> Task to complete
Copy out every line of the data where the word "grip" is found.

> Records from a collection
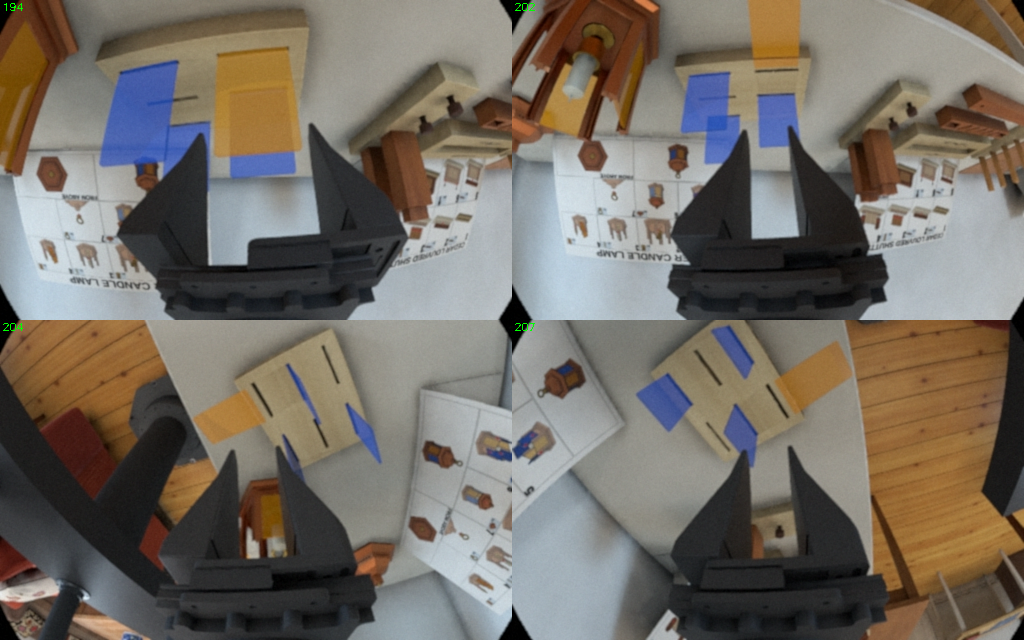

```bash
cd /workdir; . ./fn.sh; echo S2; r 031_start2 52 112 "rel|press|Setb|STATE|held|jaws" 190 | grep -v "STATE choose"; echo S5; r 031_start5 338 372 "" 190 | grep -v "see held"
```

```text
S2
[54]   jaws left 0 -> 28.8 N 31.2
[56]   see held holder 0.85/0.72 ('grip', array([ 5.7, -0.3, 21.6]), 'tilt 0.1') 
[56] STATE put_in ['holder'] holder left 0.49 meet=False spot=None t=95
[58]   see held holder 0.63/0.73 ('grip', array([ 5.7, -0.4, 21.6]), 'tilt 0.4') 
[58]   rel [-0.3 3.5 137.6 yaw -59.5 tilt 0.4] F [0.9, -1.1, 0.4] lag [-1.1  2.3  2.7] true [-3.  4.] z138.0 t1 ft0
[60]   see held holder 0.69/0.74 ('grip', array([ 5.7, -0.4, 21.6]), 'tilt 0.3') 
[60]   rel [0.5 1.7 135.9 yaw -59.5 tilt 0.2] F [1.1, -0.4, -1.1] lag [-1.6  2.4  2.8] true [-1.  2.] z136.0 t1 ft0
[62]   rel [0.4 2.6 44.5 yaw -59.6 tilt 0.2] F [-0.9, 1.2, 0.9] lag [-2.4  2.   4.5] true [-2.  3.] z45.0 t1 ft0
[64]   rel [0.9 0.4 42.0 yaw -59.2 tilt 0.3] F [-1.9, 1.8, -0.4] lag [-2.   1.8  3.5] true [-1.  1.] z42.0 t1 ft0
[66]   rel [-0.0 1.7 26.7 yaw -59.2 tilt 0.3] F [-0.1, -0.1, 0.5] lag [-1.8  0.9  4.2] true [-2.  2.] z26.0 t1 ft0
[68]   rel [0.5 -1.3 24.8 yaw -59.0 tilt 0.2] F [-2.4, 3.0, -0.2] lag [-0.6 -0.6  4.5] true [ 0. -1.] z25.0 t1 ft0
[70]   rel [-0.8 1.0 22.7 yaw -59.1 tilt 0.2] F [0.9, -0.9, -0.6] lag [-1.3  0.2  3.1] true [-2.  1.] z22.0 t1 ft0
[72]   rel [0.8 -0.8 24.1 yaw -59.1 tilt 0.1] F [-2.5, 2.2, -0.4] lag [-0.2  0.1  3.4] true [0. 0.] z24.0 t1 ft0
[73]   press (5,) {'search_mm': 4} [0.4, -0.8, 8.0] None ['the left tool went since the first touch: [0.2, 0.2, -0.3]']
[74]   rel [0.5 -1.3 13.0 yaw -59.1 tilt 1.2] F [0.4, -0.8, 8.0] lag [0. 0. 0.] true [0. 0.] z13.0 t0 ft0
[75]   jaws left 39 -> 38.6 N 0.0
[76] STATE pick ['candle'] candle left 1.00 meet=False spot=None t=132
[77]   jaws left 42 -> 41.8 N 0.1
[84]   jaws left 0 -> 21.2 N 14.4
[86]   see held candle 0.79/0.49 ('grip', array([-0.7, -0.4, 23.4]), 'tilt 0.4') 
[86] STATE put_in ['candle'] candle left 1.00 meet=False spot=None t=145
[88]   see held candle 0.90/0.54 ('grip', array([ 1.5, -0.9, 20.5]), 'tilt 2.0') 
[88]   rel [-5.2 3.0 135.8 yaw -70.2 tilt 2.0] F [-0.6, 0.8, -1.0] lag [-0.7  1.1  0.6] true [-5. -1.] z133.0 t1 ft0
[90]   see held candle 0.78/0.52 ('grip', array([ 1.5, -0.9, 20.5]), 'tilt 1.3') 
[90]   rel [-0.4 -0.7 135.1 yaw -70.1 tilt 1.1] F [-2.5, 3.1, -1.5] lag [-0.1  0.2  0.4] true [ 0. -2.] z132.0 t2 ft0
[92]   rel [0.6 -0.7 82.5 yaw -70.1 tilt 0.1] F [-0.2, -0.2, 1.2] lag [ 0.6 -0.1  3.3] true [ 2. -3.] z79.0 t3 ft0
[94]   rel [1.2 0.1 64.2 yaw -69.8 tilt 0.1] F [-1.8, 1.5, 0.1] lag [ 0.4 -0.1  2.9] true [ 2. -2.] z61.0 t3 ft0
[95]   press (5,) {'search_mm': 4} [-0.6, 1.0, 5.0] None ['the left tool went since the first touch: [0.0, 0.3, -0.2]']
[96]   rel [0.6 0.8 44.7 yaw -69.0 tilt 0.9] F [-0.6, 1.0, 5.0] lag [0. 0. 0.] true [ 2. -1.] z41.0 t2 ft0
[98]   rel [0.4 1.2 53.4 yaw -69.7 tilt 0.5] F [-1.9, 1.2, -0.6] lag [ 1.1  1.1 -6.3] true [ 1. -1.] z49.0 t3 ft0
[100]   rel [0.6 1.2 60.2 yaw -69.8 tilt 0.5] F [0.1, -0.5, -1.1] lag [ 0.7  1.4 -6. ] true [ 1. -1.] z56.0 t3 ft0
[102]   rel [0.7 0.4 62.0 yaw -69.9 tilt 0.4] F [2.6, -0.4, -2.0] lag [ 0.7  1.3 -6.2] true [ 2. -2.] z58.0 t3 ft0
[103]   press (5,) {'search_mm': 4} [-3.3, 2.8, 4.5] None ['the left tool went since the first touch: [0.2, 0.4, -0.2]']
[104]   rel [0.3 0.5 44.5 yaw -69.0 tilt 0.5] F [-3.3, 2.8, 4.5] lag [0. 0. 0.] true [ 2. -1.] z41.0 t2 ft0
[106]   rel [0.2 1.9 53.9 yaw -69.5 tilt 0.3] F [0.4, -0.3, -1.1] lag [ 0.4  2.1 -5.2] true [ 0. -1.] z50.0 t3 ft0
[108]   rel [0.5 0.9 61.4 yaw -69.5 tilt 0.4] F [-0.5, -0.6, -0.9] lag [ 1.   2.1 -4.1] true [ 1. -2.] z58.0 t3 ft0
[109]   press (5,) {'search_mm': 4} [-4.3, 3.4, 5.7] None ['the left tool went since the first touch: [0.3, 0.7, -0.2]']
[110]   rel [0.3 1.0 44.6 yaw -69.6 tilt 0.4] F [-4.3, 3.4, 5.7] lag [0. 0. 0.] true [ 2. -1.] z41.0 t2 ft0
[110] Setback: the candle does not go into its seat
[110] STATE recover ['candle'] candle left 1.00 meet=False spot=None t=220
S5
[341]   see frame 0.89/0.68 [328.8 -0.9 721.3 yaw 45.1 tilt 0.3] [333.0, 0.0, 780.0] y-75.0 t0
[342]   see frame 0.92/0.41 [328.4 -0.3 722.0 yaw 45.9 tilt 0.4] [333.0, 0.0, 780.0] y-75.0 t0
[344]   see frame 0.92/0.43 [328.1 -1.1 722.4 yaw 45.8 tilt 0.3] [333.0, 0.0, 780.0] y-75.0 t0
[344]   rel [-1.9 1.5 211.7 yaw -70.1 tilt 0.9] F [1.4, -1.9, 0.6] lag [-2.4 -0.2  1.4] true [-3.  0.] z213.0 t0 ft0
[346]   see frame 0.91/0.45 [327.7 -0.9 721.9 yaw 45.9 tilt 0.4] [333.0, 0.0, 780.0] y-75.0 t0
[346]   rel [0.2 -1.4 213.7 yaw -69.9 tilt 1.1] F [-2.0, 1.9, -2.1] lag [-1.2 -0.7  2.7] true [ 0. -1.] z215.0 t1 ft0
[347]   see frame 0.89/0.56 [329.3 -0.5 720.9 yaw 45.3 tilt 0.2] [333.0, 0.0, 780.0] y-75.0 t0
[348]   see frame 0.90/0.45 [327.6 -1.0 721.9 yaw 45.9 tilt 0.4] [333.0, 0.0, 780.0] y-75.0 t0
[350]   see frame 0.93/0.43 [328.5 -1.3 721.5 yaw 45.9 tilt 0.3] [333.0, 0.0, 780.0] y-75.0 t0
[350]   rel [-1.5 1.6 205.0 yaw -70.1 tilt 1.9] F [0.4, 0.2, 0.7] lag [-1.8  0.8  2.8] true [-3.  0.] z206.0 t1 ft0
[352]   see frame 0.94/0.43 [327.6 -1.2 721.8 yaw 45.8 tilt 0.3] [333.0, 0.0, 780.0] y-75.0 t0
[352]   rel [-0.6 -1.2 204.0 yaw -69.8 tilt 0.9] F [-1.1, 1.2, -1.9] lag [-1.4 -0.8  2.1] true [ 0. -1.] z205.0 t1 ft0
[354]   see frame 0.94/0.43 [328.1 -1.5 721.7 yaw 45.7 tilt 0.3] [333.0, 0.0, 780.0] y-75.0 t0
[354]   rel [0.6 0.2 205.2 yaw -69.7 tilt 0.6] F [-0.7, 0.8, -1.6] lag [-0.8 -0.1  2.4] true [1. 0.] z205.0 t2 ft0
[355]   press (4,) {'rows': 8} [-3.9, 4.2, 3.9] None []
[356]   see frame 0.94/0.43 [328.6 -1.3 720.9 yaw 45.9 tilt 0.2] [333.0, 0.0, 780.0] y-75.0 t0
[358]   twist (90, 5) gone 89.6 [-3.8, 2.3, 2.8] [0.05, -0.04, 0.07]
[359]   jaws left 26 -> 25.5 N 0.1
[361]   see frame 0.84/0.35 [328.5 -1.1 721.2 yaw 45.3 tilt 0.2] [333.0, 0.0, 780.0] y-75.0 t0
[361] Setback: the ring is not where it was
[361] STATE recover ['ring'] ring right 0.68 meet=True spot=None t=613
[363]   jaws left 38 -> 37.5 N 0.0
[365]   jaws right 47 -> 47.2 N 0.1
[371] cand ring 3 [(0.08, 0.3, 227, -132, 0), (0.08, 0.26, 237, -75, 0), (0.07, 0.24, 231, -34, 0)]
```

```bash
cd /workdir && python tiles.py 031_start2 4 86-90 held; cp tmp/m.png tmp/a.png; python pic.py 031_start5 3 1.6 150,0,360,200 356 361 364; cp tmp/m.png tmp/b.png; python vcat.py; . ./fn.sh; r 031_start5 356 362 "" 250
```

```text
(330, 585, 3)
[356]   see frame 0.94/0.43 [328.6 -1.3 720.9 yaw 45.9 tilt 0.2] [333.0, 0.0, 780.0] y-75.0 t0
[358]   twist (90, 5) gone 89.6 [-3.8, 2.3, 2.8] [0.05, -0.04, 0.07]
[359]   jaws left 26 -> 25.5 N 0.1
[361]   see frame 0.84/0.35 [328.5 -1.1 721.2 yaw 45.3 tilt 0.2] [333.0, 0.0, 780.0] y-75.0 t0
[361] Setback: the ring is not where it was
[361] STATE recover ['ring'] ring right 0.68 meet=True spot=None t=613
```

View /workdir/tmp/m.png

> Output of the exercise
[56]   see held holder 0.85/0.72 ('grip', array([ 5.7, -0.3, 21.6]), 'tilt 0.1') 
[58]   see held holder 0.63/0.73 ('grip', array([ 5.7, -0.4, 21.6]), 'tilt 0.4') 
[60]   see held holder 0.69/0.74 ('grip', array([ 5.7, -0.4, 21.6]), 'tilt 0.3') 
[86]   see held candle 0.79/0.49 ('grip', array([-0.7, -0.4, 23.4]), 'tilt 0.4') 
[88]   see held candle 0.90/0.54 ('grip', array([ 1.5, -0.9, 20.5]), 'tilt 2.0') 
[90]   see held candle 0.78/0.52 ('grip', array([ 1.5, -0.9, 20.5]), 'tilt 1.3') 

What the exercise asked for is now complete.